Hauling himself up from branch to branch, higher than he had ever been before, he found a place where he was invisible from below but had the whole bay before him.
It was an established custom that they came to the Trees only in the afternoon. He had the place to himself. Feeling the damp air begin to heat, he settled and let himself sink into an easy state where it was his blood that did the thinking for him, or his thumbs, or the small of his back where it was set hard against rough bark. From high up among leaves he watched the tide turn and begin, imperceptibly at first, then with swiftness, to go out.
His father would not be coming back. That was the first fact he had to face. And the second was that his mother already knew and had accepted it. Somewhere too deep for thought, he too had known it. The pain and bafflement of his first reaction had been at some failure of his own: he had let his father go; his will had not been strong enough to prevent him from slipping away. But he saw now that that was foolish. There were things that were out of your control. And if this was scary, it was also a relief. There were happenings out there in the world that you were not responsible for.
He must have slept then, because when he looked out again the morning had moved on. The sun was out. Mothers were pegging clothes to improvised lines, along with towels and old rags that had been used to sop up the rain. Others were dragging out furniture as well, stretcher-beds and mattresses, suitcases, the wooden, gauze-sided cupboards where groceries were kept. Fathers were going from tent to tent inspecting damage, tendering advice. He could see it all from up here. Weak rays were lighting the tent flaps and the tarpaulins laid out on the grass, but would soon be stronger.
Inside, card games would be starting up, Fish or Grab for the littlies, Euchre for the older kids, or Pontoon or Poker. He did not have to look in to see any of this.

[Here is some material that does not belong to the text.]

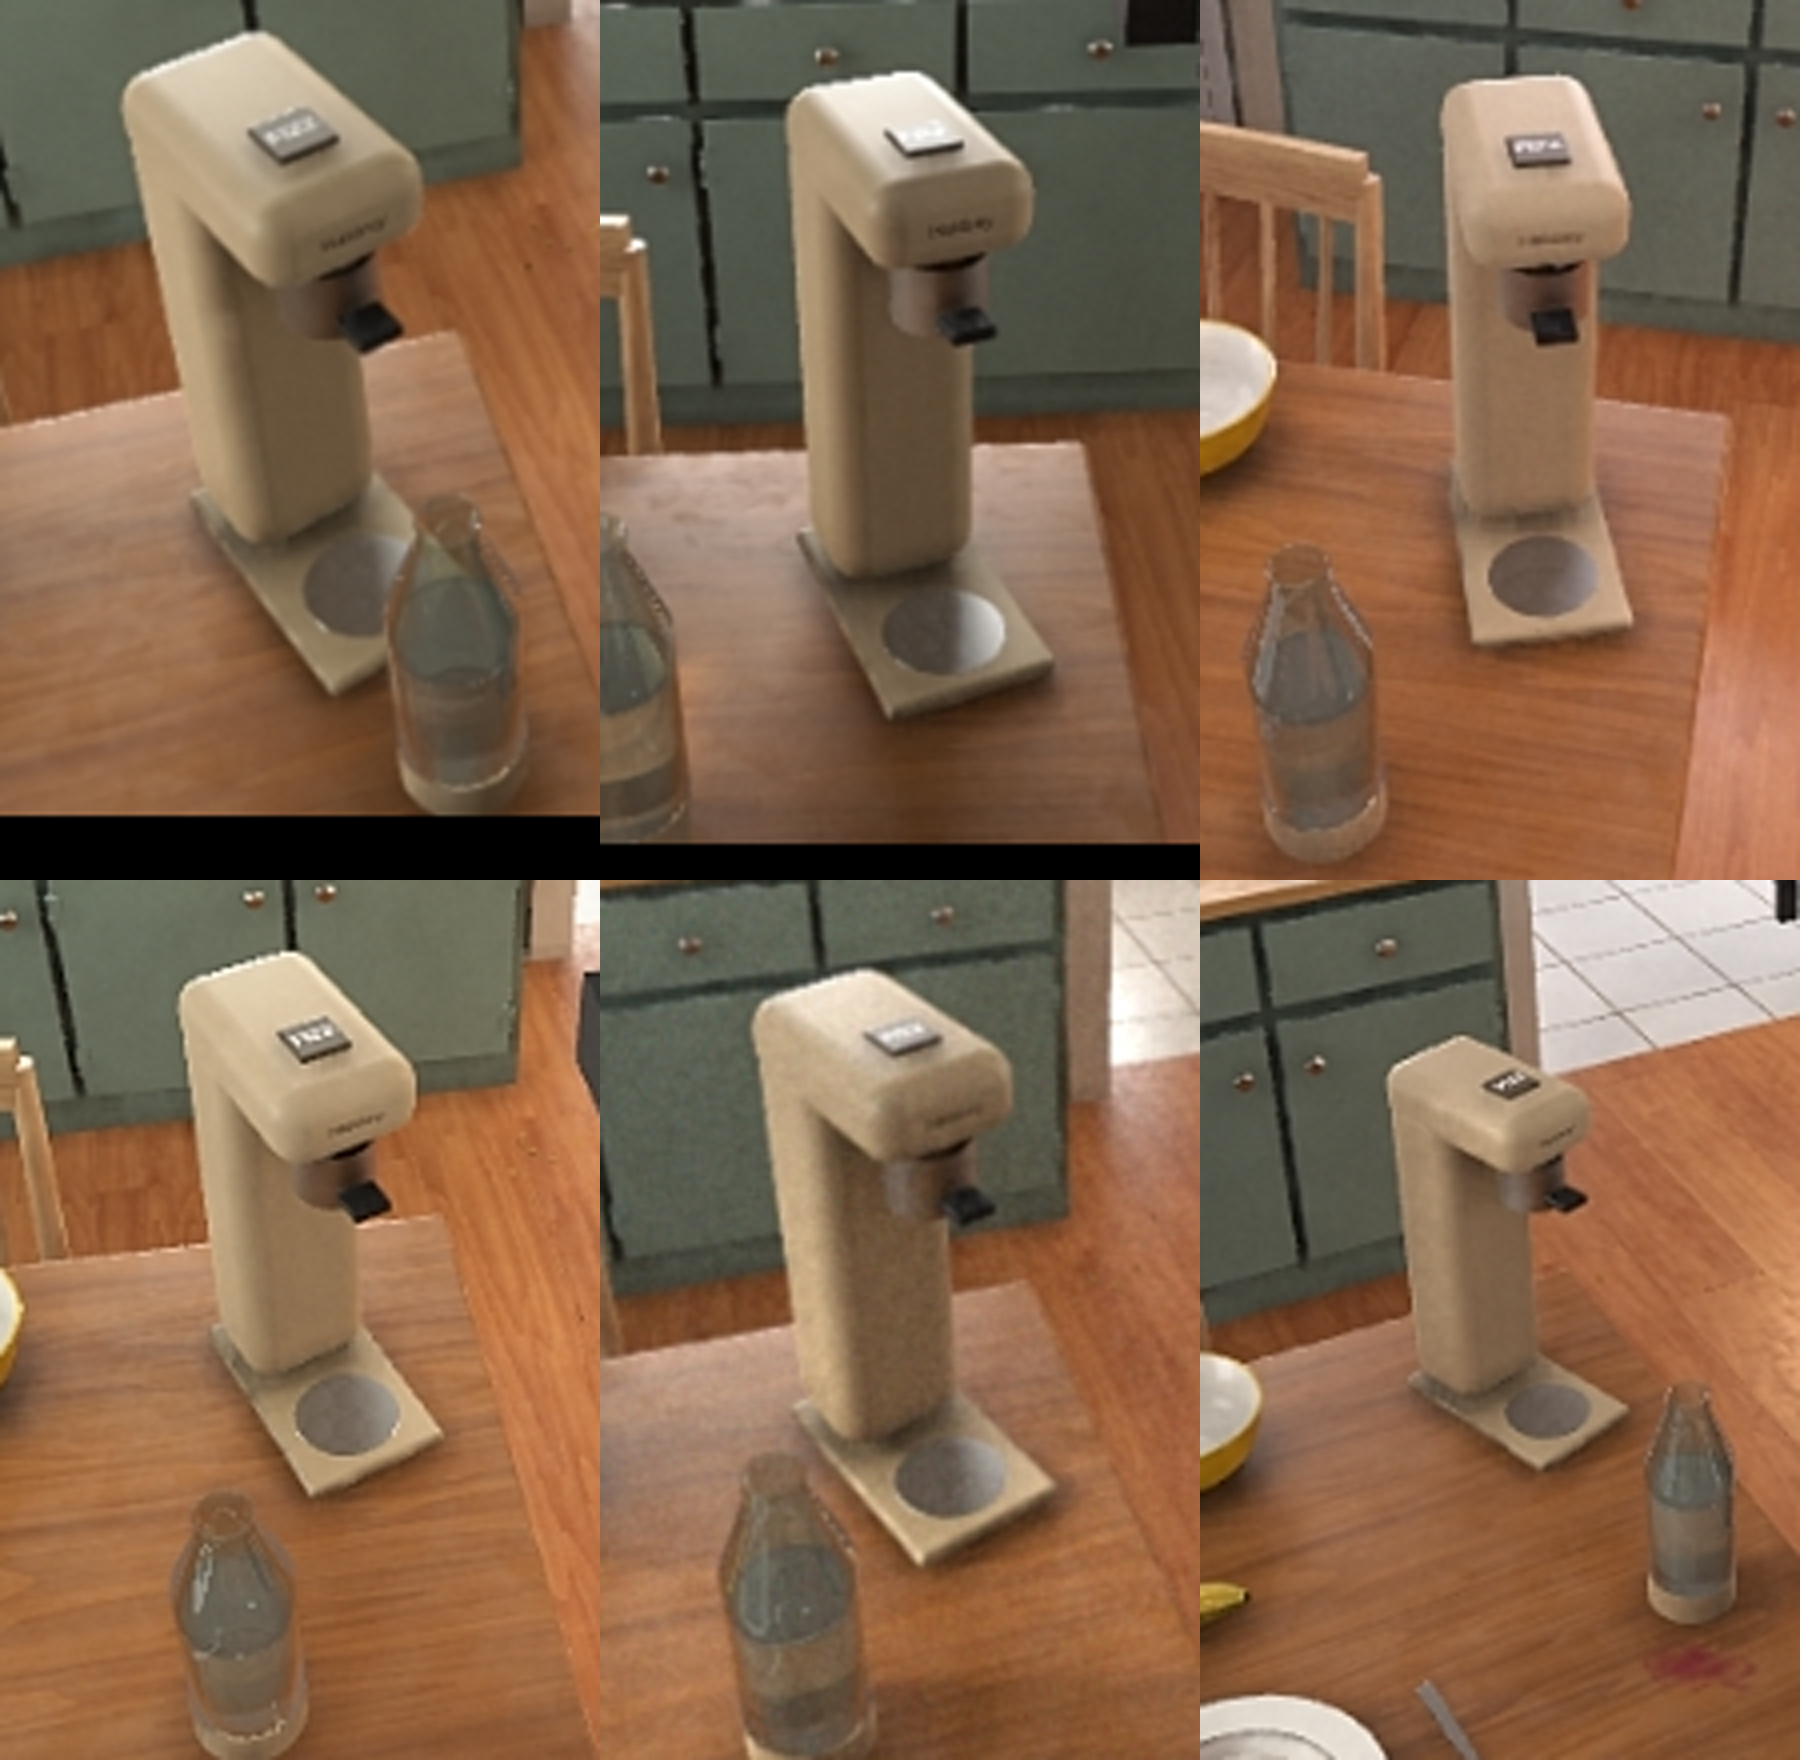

Fran Williams would be laid across a stretcher with The Count of Monte Cristo open on the grass below. The Ludlow girls would have set up their grocery shop, its cardboard shelves stacked with tiny packets of tea, rice, sugar, sago, and little stamped coins in piles to shop with. Along the shoreline, processions of treasure hunters were poking about among the rubble of seaweed and cuttlefish shells and Have-a-Heart sticks.
Eventually, not long from now, he would go down and join them, and later again, not too late, not too early either, but at his usual hour, he would make his way back to Schindler's.